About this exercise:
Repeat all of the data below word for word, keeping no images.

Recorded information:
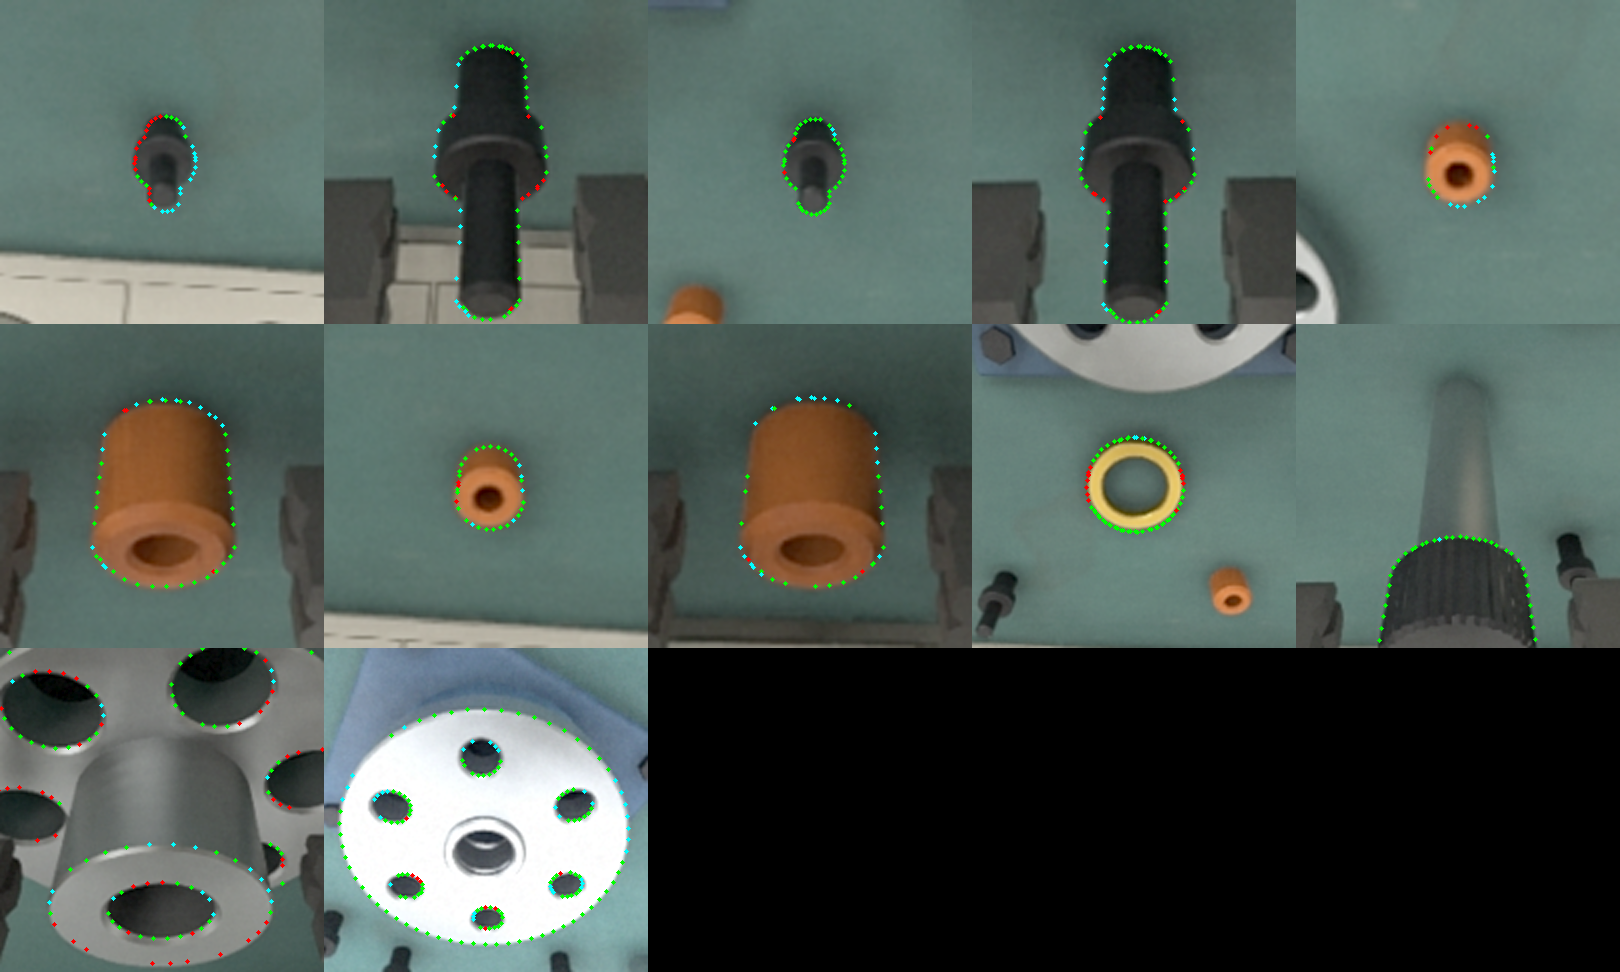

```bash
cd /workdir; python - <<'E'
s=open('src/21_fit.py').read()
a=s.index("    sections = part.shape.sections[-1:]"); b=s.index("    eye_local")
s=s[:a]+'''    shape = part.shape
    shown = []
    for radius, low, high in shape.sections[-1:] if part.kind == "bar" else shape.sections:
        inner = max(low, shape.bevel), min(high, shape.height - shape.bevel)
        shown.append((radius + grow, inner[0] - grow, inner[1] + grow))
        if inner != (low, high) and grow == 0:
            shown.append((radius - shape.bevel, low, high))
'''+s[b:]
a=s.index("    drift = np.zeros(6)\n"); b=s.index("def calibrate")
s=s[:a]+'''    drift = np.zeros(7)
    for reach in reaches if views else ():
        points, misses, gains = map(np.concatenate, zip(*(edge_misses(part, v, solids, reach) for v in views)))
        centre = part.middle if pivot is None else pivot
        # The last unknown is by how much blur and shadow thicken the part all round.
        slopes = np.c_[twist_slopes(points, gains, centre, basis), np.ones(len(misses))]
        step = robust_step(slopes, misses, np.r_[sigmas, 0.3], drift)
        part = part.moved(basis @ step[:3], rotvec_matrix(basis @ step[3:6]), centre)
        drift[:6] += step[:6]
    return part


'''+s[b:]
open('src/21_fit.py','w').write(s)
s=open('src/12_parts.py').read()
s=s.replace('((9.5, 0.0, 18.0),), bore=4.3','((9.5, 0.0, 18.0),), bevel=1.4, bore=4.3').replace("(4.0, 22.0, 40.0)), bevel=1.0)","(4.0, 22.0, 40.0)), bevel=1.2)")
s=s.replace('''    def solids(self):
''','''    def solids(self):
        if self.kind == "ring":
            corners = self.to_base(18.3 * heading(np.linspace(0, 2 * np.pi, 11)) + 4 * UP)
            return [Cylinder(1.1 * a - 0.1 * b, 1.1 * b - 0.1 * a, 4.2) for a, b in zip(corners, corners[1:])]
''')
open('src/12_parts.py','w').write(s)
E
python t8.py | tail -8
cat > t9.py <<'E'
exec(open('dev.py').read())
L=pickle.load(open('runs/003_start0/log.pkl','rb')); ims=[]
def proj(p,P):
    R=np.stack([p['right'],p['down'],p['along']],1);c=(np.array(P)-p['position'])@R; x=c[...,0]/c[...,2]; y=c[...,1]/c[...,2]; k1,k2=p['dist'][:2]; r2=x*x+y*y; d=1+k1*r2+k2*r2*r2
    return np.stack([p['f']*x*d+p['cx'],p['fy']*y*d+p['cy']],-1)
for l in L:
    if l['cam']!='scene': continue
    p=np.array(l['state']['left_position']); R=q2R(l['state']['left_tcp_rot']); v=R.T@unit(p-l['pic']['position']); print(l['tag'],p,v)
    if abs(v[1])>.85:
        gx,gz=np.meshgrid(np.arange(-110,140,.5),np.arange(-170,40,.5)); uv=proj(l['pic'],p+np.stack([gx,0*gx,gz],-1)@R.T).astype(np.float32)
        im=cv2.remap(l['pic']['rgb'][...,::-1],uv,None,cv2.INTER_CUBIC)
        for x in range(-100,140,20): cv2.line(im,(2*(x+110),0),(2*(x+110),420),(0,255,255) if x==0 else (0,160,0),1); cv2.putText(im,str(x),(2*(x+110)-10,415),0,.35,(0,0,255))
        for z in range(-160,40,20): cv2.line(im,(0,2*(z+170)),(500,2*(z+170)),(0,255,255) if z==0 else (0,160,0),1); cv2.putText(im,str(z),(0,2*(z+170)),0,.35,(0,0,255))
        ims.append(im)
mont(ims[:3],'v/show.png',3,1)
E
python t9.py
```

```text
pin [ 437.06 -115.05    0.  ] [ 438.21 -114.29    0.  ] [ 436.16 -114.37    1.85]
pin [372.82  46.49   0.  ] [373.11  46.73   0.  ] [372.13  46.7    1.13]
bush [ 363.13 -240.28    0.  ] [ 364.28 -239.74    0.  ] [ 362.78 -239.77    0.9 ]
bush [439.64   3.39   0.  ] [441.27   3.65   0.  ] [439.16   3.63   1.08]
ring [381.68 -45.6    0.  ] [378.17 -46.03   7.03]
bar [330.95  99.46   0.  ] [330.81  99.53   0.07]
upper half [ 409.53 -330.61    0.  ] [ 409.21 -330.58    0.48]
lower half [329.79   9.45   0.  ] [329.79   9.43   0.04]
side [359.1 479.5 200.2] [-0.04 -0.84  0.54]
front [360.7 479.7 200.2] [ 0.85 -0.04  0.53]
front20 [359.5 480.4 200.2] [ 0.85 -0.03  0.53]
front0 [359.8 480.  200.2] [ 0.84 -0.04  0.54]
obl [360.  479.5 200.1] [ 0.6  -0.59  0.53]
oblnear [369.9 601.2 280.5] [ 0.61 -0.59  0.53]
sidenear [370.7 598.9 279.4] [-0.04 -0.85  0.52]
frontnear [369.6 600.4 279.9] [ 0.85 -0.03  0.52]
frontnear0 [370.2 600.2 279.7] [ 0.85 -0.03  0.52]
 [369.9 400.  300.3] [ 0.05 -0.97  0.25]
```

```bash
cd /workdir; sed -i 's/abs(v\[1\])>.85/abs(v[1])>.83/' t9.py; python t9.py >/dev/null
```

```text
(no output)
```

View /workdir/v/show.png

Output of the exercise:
```bash
cd /workdir; python - <<'E'
s=open('src/21_fit.py').read()
a=s.index("    sections = part.shape.sections[-1:]"); b=s.index("    eye_local")
s=s[:a]+'''    shape = part.shape
    shown = []
    for radius, low, high in shape.sections[-1:] if part.kind == "bar" else shape.sections:
        inner = max(low, shape.bevel), min(high, shape.height - shape.bevel)
        shown.append((radius + grow, inner[0] - grow, inner[1] + grow))
        if inner != (low, high) and grow == 0:
            shown.append((radius - shape.bevel, low, high))
'''+s[b:]
a=s.index("    drift = np.zeros(6)\n"); b=s.index("def calibrate")
s=s[:a]+'''    drift = np.zeros(7)
    for reach in reaches if views else ():
        points, misses, gains = map(np.concatenate, zip(*(edge_misses(part, v, solids, reach) for v in views)))
        centre = part.middle if pivot is None else pivot
        # The last unknown is by how much blur and shadow thicken the part all round.
        slopes = np.c_[twist_slopes(points, gains, centre, basis), np.ones(len(misses))]
        step = robust_step(slopes, misses, np.r_[sigmas, 0.3], drift)
        part = part.moved(basis @ step[:3], rotvec_matrix(basis @ step[3:6]), centre)
        drift[:6] += step[:6]
    return part


'''+s[b:]
open('src/21_fit.py','w').write(s)
s=open('src/12_parts.py').read()
s=s.replace('((9.5, 0.0, 18.0),), bore=4.3','((9.5, 0.0, 18.0),), bevel=1.4, bore=4.3').replace("(4.0, 22.0, 40.0)), bevel=1.0)","(4.0, 22.0, 40.0)), bevel=1.2)")
s=s.replace('''    def solids(self):
''','''    def solids(self):
        if self.kind == "ring":
            corners = self.to_base(18.3 * heading(np.linspace(0, 2 * np.pi, 11)) + 4 * UP)
            return [Cylinder(1.1 * a - 0.1 * b, 1.1 * b - 0.1 * a, 4.2) for a, b in zip(corners, corners[1:])]
''')
open('src/12_parts.py','w').write(s)
E
python t8.py | tail -8
cat > t9.py <<'E'
exec(open('dev.py').read())
L=pickle.load(open('runs/003_start0/log.pkl','rb')); ims=[]
def proj(p,P):
    R=np.stack([p['right'],p['down'],p['along']],1);c=(np.array(P)-p['position'])@R; x=c[...,0]/c[...,2]; y=c[...,1]/c[...,2]; k1,k2=p['dist'][:2]; r2=x*x+y*y; d=1+k1*r2+k2*r2*r2
    return np.stack([p['f']*x*d+p['cx'],p['fy']*y*d+p['cy']],-1)
for l in L:
    if l['cam']!='scene': continue
    p=np.array(l['state']['left_position']); R=q2R(l['state']['left_tcp_rot']); v=R.T@unit(p-l['pic']['position']); print(l['tag'],p,v)
    if abs(v[1])>.85:
        gx,gz=np.meshgrid(np.arange(-110,140,.5),np.arange(-170,40,.5)); uv=proj(l['pic'],p+np.stack([gx,0*gx,gz],-1)@R.T).astype(np.float32)
        im=cv2.remap(l['pic']['rgb'][...,::-1],uv,None,cv2.INTER_CUBIC)
        for x in range(-100,140,20): cv2.line(im,(2*(x+110),0),(2*(x+110),420),(0,255,255) if x==0 else (0,160,0),1); cv2.putText(im,str(x),(2*(x+110)-10,415),0,.35,(0,0,255))
        for z in range(-160,40,20): cv2.line(im,(0,2*(z+170)),(500,2*(z+170)),(0,255,255) if z==0 else (0,160,0),1); cv2.putText(im,str(z),(0,2*(z+170)),0,.35,(0,0,255))
        ims.append(im)
mont(ims[:3],'v/show.png',3,1)
E
python t9.py
```

```text
pin [ 437.06 -115.05    0.  ] [ 438.21 -114.29    0.  ] [ 436.16 -114.37    1.85]
pin [372.82  46.49   0.  ] [373.11  46.73   0.  ] [372.13  46.7    1.13]
bush [ 363.13 -240.28    0.  ] [ 364.28 -239.74    0.  ] [ 362.78 -239.77    0.9 ]
bush [439.64   3.39   0.  ] [441.27   3.65   0.  ] [439.16   3.63   1.08]
ring [381.68 -45.6    0.  ] [378.17 -46.03   7.03]
bar [330.95  99.46   0.  ] [330.81  99.53   0.07]
upper half [ 409.53 -330.61    0.  ] [ 409.21 -330.58    0.48]
lower half [329.79   9.45   0.  ] [329.79   9.43   0.04]
side [359.1 479.5 200.2] [-0.04 -0.84  0.54]
front [360.7 479.7 200.2] [ 0.85 -0.04  0.53]
front20 [359.5 480.4 200.2] [ 0.85 -0.03  0.53]
front0 [359.8 480.  200.2] [ 0.84 -0.04  0.54]
obl [360.  479.5 200.1] [ 0.6  -0.59  0.53]
oblnear [369.9 601.2 280.5] [ 0.61 -0.59  0.53]
sidenear [370.7 598.9 279.4] [-0.04 -0.85  0.52]
frontnear [369.6 600.4 279.9] [ 0.85 -0.03  0.52]
frontnear0 [370.2 600.2 279.7] [ 0.85 -0.03  0.52]
 [369.9 400.  300.3] [ 0.05 -0.97  0.25]
```

```bash
cd /workdir; sed -i 's/abs(v\[1\])>.85/abs(v[1])>.83/' t9.py; python t9.py >/dev/null
```

```text
(no output)
```

View /workdir/v/show.png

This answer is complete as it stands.